I think we descended 1000 feet just staring at each other. And he didn't break that stare as his eyes welled up and he said, "My father … that's my father's voice."
And I guess all I'm saying is this: as a leader, a spouse, a parent, a friend … be careful what you write on someone else's mirror. It will be reflected back to them for a long, long time. And other people … well, we can see it too.
write "my mom thinks I'm very wise" on your mirror. Love
Posted by: Momme' | January 14, 2009 at 10:22 AM
Wow. Just wow. I read your blog every time you post. I subscribe to it because I like it so much and I have enjoyed these 14 posts in a row. Your blog inspires me. And this post ... well .. this post really got to me.
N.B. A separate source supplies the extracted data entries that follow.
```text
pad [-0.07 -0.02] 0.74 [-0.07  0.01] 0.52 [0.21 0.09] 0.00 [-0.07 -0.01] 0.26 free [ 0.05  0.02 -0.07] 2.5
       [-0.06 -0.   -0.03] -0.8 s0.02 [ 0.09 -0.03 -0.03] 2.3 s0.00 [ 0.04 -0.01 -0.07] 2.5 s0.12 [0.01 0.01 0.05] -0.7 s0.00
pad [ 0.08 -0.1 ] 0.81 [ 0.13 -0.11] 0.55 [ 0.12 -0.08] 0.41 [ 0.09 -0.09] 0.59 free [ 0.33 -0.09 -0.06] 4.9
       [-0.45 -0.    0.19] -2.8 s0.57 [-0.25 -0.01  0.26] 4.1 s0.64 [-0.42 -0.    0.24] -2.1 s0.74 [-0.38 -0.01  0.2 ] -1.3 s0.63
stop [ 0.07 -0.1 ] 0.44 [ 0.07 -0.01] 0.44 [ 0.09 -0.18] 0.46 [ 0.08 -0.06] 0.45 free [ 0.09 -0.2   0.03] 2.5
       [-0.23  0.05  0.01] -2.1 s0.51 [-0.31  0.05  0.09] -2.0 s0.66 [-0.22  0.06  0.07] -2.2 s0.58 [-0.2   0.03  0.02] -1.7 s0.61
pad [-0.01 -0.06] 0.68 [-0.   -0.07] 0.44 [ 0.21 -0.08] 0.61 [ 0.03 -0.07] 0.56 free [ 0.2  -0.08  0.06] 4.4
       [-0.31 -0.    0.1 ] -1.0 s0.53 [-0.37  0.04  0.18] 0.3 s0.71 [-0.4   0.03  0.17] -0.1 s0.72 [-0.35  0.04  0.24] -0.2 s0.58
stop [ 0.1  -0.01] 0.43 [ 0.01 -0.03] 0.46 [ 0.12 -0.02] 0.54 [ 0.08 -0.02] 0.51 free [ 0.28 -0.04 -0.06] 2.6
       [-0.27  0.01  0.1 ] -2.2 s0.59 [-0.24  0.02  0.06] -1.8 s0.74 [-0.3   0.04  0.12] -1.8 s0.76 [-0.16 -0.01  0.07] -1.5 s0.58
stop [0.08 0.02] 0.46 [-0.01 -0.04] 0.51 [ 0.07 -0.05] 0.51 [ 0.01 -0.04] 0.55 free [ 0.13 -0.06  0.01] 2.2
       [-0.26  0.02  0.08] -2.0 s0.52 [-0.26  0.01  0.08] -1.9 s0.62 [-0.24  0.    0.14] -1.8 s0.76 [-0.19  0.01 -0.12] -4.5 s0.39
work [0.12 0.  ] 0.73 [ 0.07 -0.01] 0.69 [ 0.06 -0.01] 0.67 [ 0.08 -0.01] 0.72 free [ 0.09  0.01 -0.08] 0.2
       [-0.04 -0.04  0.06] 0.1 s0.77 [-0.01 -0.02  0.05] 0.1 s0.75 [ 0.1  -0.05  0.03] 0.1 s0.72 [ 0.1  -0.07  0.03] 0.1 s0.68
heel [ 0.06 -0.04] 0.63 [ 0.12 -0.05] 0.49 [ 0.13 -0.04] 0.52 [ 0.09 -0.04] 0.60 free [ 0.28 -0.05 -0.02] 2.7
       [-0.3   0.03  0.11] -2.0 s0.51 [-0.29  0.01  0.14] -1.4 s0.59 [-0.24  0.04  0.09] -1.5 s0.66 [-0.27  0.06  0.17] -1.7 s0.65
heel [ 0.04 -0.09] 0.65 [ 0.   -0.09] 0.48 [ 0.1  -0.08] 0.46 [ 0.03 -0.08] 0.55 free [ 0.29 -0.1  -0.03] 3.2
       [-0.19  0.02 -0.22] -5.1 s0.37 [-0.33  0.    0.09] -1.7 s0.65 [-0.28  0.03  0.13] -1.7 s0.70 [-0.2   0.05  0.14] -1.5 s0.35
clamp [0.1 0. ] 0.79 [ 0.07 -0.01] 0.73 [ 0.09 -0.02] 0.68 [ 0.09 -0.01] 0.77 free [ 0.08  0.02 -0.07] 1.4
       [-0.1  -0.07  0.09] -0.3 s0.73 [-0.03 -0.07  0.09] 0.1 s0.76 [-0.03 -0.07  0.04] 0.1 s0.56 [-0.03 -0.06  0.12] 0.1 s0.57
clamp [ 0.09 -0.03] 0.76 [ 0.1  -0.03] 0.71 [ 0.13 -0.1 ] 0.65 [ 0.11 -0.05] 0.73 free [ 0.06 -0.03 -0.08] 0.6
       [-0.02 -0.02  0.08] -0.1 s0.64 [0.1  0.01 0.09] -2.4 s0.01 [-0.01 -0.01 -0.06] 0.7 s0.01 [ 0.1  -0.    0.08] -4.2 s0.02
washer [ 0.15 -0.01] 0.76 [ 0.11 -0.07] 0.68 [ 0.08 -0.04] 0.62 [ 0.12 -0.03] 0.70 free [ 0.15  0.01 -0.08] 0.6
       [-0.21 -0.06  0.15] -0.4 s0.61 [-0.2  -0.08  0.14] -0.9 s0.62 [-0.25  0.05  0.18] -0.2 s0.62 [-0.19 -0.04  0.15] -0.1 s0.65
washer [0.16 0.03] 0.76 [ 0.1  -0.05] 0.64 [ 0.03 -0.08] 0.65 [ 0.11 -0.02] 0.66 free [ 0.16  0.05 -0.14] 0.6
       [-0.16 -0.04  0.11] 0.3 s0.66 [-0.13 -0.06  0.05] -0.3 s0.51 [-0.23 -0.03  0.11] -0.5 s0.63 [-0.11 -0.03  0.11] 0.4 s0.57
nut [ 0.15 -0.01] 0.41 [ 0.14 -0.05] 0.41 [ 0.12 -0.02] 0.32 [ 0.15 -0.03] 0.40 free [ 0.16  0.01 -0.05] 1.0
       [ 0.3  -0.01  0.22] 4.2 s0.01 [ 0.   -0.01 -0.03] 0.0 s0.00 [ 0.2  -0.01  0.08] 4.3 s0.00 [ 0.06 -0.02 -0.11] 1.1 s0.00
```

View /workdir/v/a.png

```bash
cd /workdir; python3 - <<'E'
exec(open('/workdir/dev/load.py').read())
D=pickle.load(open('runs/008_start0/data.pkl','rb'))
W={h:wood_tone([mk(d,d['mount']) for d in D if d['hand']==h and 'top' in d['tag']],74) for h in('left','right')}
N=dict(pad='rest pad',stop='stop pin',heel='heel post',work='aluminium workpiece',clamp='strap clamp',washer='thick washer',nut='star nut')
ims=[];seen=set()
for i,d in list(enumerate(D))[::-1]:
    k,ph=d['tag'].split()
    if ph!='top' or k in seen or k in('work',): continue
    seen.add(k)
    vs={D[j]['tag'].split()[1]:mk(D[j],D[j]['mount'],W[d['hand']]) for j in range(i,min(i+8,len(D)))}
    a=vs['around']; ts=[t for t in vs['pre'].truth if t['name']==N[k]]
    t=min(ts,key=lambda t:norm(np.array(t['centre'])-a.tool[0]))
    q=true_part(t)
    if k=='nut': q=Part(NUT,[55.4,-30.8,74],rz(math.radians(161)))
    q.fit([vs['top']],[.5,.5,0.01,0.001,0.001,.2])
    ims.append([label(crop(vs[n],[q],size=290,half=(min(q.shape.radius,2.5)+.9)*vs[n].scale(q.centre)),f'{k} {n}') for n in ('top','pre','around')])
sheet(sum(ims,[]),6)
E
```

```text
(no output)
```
As a new parent, I can't tell you how hard I work to plow past all of the nasties written on my own mirror. Because even though you can't see them ... they are still there. Awareness is key, isn't it?
P.S. My husband and I both attended your "Interesting, tell me more" training a few years ago. Your blog is a wonderful extension of what I heard that day. Thank you for sharing your stories.
Posted by: Erika | January 14, 2009 at 10:51 AM
Damn, girl. That was beautiful.
I gotta be honest: When I got to the middle of the piece I thought "What is Jenné's problem? What the heck is she doing in her line of work when she's got this misanthropic streak?" But I kept reading. And you talked to that man...and you listened...and you pulled something out of him that needed pulling out. Then you tied it back in to the mirror thing.
You have a gift, my dear. A gift for seeing the forest, even though the trees are bugging the shit out of you. A double-gift, really, because you not only see it, but then you write about it beautifully.
Namaste.
Posted by: LIEvans | January 14, 2009 at 01:19 PM
Amazing! I love your insight, wit and the way you can engage with grace, even when you don't want to. I feel so blessed to have found you when I did. You give me a different perspective that is nothing less than wonderful! I can't even start to Thank You enough for your friendship and strength. Everything happens in God's time & I am so glad that you were in his design...Big Hugs!
Posted by: Malinda | March 07, 2011 at 08:00 AM
mirrors are good... Thanks!
Posted by: Russ Hall ( Stinky! ) | March 07, 2011 at 09:23 AM
Ah, my friend Patty started reading this to me and you blindsided both of us-- what a great, if weepy, way to start a Monday. Thanks for the excellent post!